Legendary producer born in Lyon Jean-Michel Jarre debuted in the 60s writing music for films and commercials after being mentored by the father of musique concrète Pierre Schaeffer and Karlheinz Stockhausen, both defining figures in the evolution of electronic music.
Jarre is a renowned bestselling artist who has sold over 80 million albums and gathered record-breaking audiences in his spectacular shows, once drawing crowds of 3 million people in just one night. But most of all, Jean-Michel Jarre is highly regarded as one of the pioneers in electronic music, taking it out of the studios and academic research labs and onto the mass audience.

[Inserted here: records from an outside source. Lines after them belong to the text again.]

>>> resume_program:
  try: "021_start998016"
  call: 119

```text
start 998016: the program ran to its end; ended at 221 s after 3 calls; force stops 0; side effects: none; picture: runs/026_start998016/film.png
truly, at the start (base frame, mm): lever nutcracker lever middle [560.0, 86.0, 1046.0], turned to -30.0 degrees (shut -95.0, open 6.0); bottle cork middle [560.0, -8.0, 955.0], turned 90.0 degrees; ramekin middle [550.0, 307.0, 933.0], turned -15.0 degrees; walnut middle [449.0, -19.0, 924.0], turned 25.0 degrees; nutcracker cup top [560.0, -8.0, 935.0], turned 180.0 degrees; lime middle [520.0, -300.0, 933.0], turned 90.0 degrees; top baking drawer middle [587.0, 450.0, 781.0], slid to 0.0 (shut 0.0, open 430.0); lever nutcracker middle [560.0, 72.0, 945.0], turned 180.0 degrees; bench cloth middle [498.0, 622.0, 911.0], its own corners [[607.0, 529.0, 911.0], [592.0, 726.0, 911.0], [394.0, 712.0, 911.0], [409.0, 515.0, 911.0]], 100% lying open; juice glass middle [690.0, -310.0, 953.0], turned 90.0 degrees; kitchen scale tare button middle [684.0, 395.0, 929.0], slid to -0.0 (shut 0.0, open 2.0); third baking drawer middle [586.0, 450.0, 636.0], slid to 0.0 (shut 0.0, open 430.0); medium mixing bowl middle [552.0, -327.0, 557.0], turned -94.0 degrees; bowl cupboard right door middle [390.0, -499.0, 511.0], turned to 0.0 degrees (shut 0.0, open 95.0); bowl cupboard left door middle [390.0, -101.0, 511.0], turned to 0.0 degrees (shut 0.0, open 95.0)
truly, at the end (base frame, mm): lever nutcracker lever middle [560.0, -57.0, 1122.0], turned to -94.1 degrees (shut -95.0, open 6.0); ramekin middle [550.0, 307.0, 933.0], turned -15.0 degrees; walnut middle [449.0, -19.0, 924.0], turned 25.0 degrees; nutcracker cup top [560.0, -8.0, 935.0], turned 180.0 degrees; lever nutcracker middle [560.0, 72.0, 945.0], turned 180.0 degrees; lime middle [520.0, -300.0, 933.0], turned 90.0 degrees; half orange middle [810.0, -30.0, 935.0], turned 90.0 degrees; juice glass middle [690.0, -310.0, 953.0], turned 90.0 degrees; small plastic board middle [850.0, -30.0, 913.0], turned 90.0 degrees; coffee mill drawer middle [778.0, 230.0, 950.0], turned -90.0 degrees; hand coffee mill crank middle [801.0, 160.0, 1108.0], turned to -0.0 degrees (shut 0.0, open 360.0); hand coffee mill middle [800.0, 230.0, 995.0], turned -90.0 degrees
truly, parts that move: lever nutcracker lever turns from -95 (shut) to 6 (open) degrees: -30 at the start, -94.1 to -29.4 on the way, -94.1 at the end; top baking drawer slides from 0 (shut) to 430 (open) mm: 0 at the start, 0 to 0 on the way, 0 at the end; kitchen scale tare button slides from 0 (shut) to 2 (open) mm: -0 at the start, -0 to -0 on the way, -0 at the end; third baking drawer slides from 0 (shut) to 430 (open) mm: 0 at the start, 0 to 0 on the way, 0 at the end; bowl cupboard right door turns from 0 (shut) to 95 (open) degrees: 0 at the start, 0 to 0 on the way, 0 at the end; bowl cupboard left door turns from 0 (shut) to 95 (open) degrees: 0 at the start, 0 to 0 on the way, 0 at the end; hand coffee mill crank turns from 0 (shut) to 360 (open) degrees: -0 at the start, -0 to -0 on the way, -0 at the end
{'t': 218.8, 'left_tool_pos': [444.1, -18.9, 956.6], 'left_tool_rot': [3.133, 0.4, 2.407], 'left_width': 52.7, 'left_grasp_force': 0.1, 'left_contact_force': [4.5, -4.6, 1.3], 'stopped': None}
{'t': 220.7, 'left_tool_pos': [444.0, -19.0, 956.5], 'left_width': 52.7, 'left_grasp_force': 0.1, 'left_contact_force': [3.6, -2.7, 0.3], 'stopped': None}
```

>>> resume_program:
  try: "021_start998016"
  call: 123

In his early days, instruments like the synthesizer and the sequencer were novelties that artists adopted and adapted to their workflow without any preconceptions, motivated by the desire to experiment. Back then, playing live certain electronic music compositions was not easy since it was hard to carry all the modular equipment of that time and use it on stage. Jarre was able to kill two birds with one stone. First, he wrote very melodic themes influenced by pop music that brought those new sounds closer to a massive audience. Then, Jarre laid the foundations of today’s tech shows merging music and visual elements in perfect synchrony, thus creating an indivisible whole with the purpose of making an impact on the spectator. Jarre redefined the role of a performer who does not sing but still occupies a central space of the stage by using music devices that are a show by themselves such as the iconic laser harp or his circular light keyboard, highlights of some of his most celebrated concerts.
In conversation with electronic music journalist Philip Sherburne, Jarre will discuss his musical evolution, the way he has shortened the gap between the general public and the use of avantgarde technology in live shows, what are his current interests in terms of creative languages for sound and the ideas and collaborations behind his latest two albums.
Jean-Michel Jarre will exclusively premiere his latest show at Sónar By Night based on the two volumes of ‘Electronica: The Time Machine’.